With the horde still trying to break in, Sam is awoken late at night by the sound of footsteps rapidly approaching his bedroom door, replicating a nightmare he had earlier in the film which ended with him being eaten alive. He instinctively grabs his shotgun and fires through the door into not a zombie, but another survivor. Overcoming the initial shock at what he'd done, Sam works to save the woman's life.
She later recovers and reveals her name is Sarah (Golshifteh Farahani, pictured above). She says that she's been surviving by using her grappling hook to swing from roof to roof as the undead don't do well with heights apparently (which would make the Eiffel Tower a good base come to think of it). The two of them live together for what seems like a few weeks and Sam finally has the company he needs, but as their food stores begin to dwindle, he and Sarah face a difficult decision of moving to another building in order to survive.
Sam is against this idea, wanting to stay put even with the mass of zombies outside he attracted, which Sarah points out will soon break through the doors. Burying his head in the sand, Sam instead tackles the flat he marked as unsafe in the first act and recovers additional supplies to keep them going.
However, when he returns to Sarah's room, he finds her long dead, having never recovered from Sam's shotgun blast. Their time together was nothing more than Sam hallucinating, which was an unexpected and well-executed narrative decision.
Thinking back on the discussions the two of them had, Sarah appears to be the manifestation of Sam's logical part of the brain, desperately arguing with himself to survive rather than die like everyone else.
Sam eulogises Sarah, covering her body with a sheet and placing candles and her personal effects around her. From here he realises that whilst his conversations with Sarah may have been a hallucination, he does need to leave as his food will run out and the horde will get inside soon.

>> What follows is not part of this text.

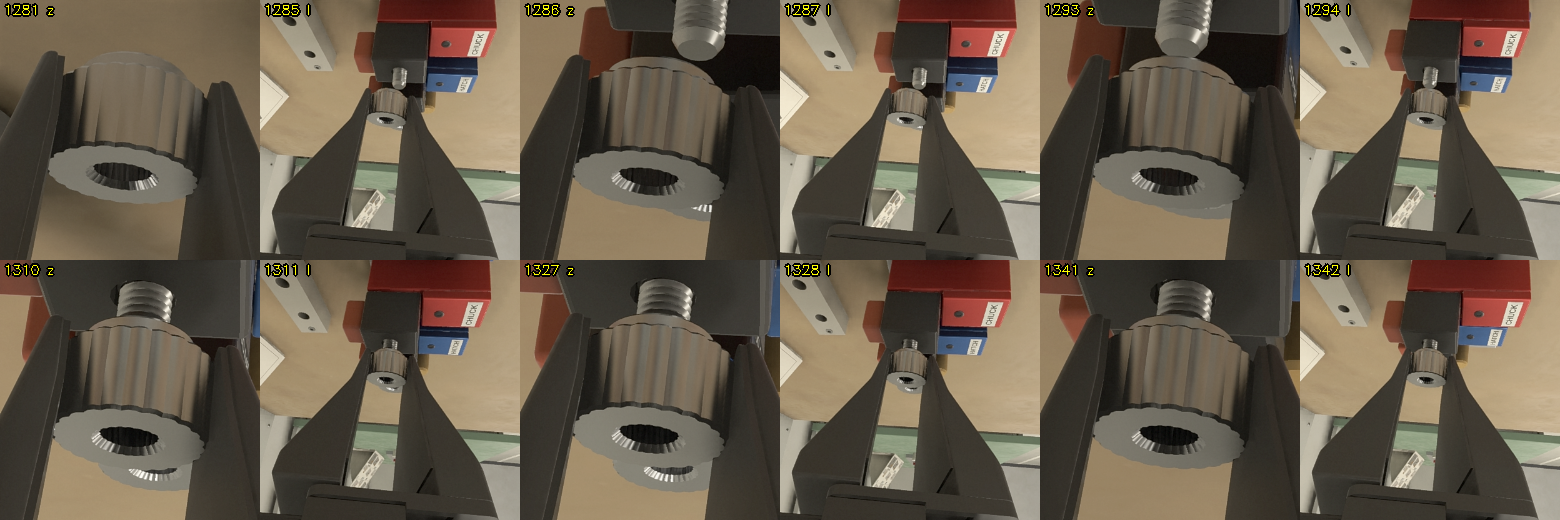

After preparing a travel bag, and getting Sarah's grappling hook in order to swing across to a neighbouring building, Sam burns the tapes he came to collect right at the start of the film, severing his connection to the building he's called home. He also frees Alfred from the lift and returns him to his flat.
However, before Sam can make his swift exit, the burning tapes set off a fire alarm, enraging the horde outside who break through. In the ensuing chaos, they storm up the stairs almost getting Sam who quickly confines himself to the lift he just freed Alfred from.
Narrowly avoiding the hands reaching out to him, Sam eventually makes it to the roof by climbing the lift shaft and navigating through rooms filled with the undead and smoke from his burning tapes. With a zombie hot on his heels, he swings to safety on a nearby building. Slowly pulling himself to the roof, Sam looks out on the Parisian skyline, facing his next challenge in surviving.
The decision to end on this positive note shows Sam's triumph over his own mind, breaking from comfort and safety in order to survive. It might have taken him hallucinating a woman he killed to convince him to take this quite literal leap of faith, but he made it there in the end.
To summarise, The Night Eats The World is a superb film not just about battling for survival, but battling within your own head to keep your head above water and not letting yourself drown.